Board OKs directive on voting hours


By David Skolnick

skolnick@vindy.com

YOUNGSTOWN

Over the objection of a member, the Mahoning County Board of Elections voted 3-1 to ratify a secretary of state directive on early-voting hours.

The directive from Secretary Jon Husted, issued last Wednesday, calls for uniformity in all 88 counties in Ohio when it comes to early voting.

The directive came after Husted broke ties in favor of Republicans in four large Democratic-leaning counties in which Democratic members of the boards of elections wanted extended and weekend voting and GOP members didn’t.

David Betras, the board’s vice chairman and the county’s Democratic Party chairman, objected Monday to voting on ratifying Husted’s directive.

The directive calls for early-voting hours at the board of elections, beginning Oct. 2, to start at 8 a.m. The end time is 5 p.m. from Oct. 2 to 19, except until 9 p.m. on Oct. 9. Early voting ends at 7 p.m. between Oct. 22 and Nov. 1, and at 6 p.m. on Nov. 2.

The directive also doesn’t permit weekend voting, which was in place during the 2008 presidential election.

Betras said there was no reason to vote to ratify the directive. It was an order from Husted, and despite not agreeing with it, Betras said he’d follow it.

“I don’t feel comfortable voting on it as [Husted has] established voting hours,” he said before the vote to Mark Munroe, chairman of the elections board and the county Republican Party. “If we don’t agree, you’re putting Bob [Wasko, the other Democrat on the board] and me in a terrible position as we’ll vote no and [Husted] could remove us” from the board.

Munroe said the directive calls for all boards to adopt the voting hours, which he interpreted as requiring a vote.

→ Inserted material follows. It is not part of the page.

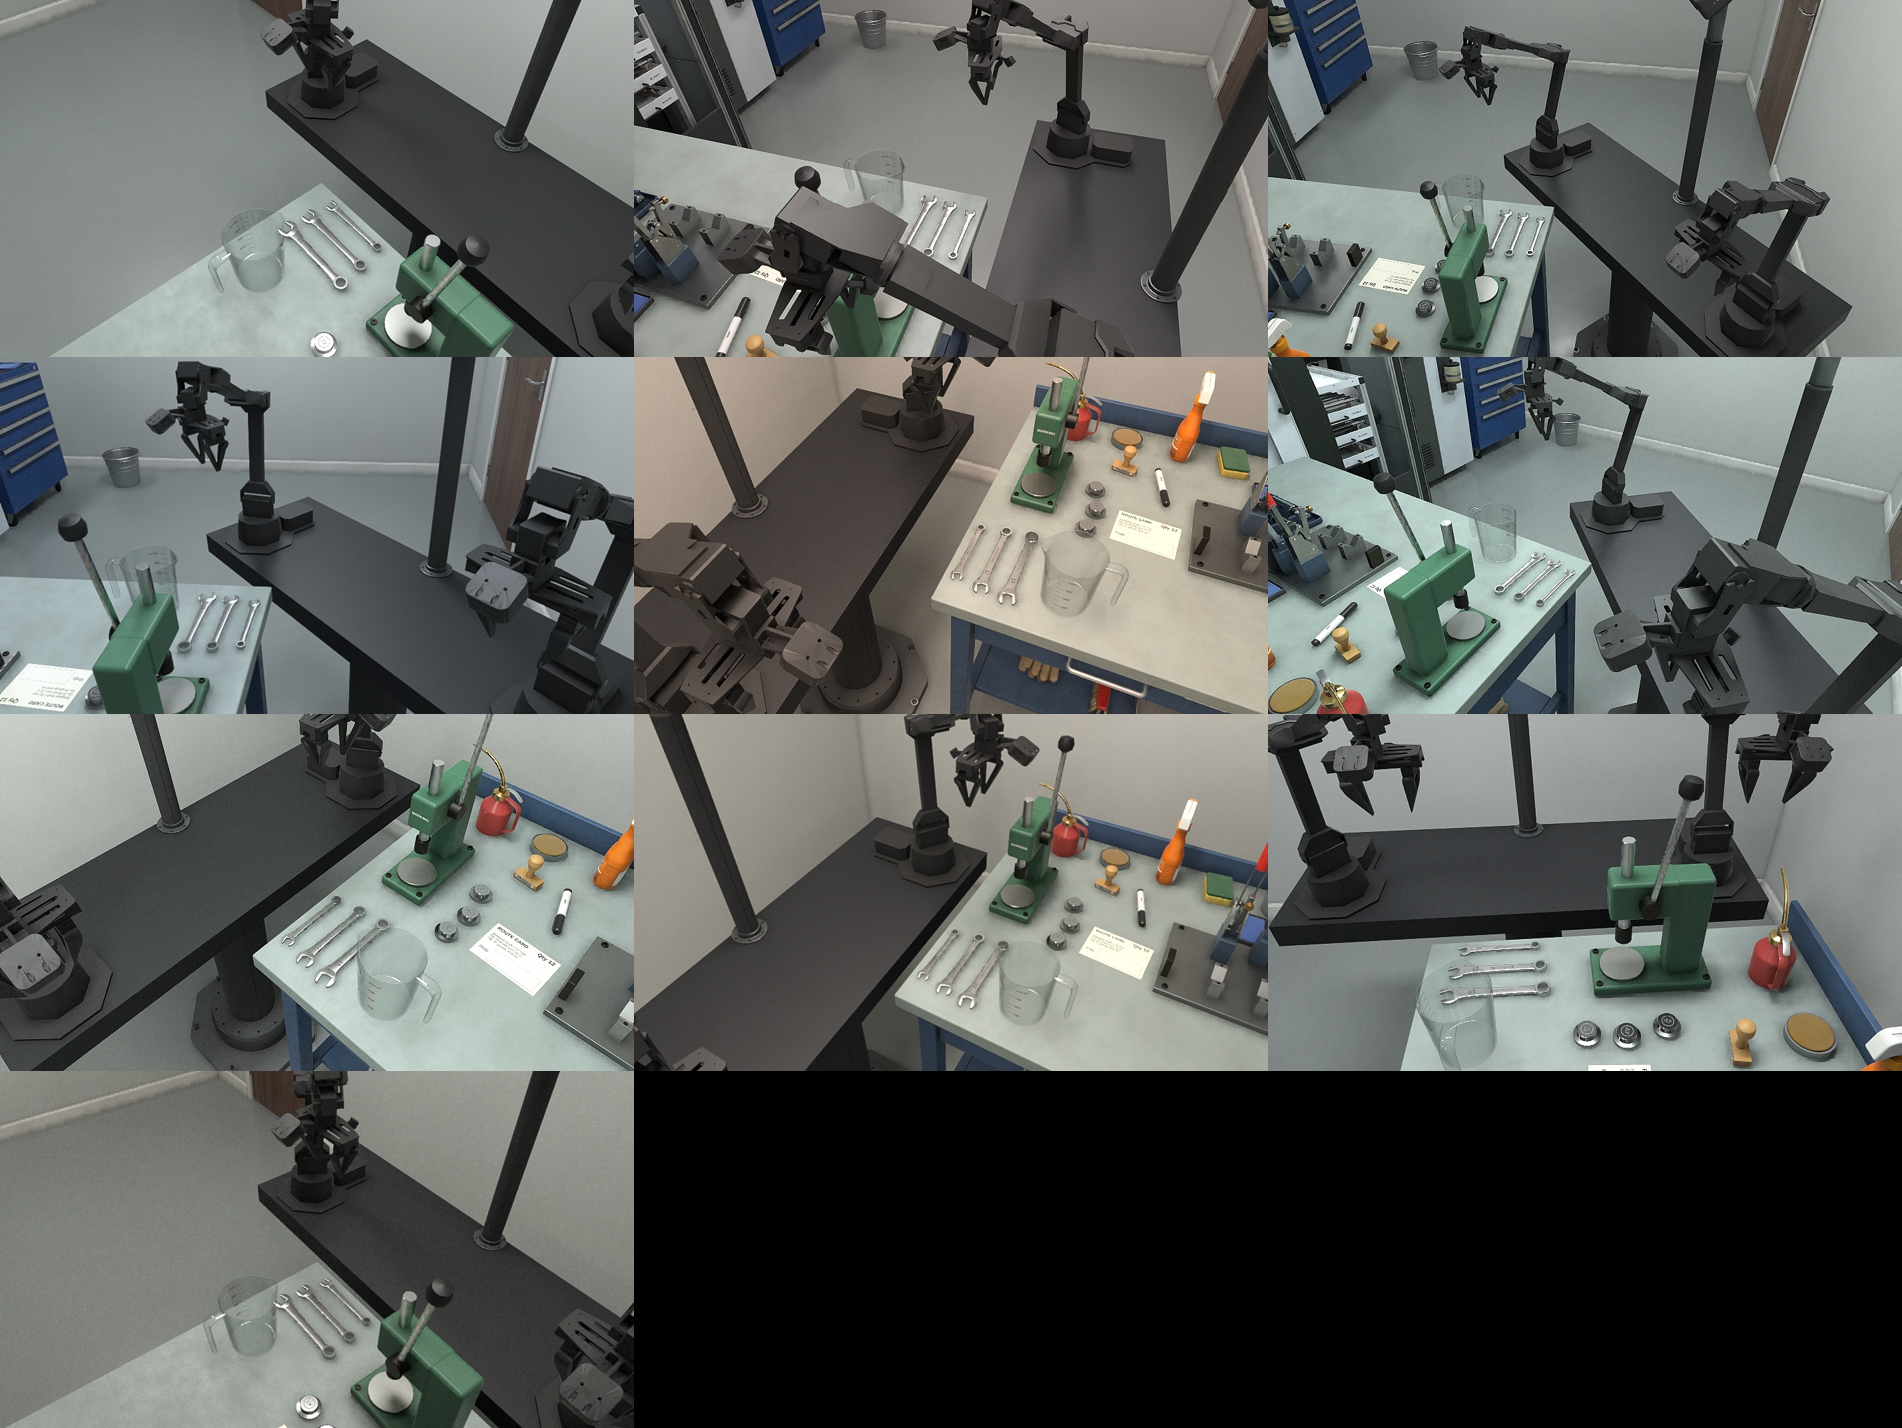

Matt McClellan, Husted’s spokesman, said, “Boards of elections do not approve or reject directives. Once issued by the secretary of state, they carry the force of law.”

The Mahoning board voted 3-1 in favor of ratifying the hours with Wasko joining Munroe and Clarence Smith Jr., the other Republican member, in the majority.

The board has, in the past, voted on early-voting hours, Wasko said adding that Monday’s vote is a “housekeeping measure.”

Wasko said he favors allowing voters to cast ballots during the weekend before the general election, something that is not permitted under state law and the subject of a lawsuit by the President Barack Obama re-election campaign against Husted.

Munroe said he agrees with Husted’s directive, and that “weekend hours have been the exception and not the rule.”

He added that the board votes on a number of issues required by the secretary of state.

“I didn’t see this as any different,” Munroe said.

Boards of elections in Trumbull and Columbiana counties also met Monday. Board members in those two counties discussed the hours, but didn’t vote to adopt them.

The two Democratic members of the Montgomery County Board of Elections voted Friday in support of a plan to extend early-voting hours past what Husted ordered with the two Republican members voting against it. Husted suspended the two Democrats from the board.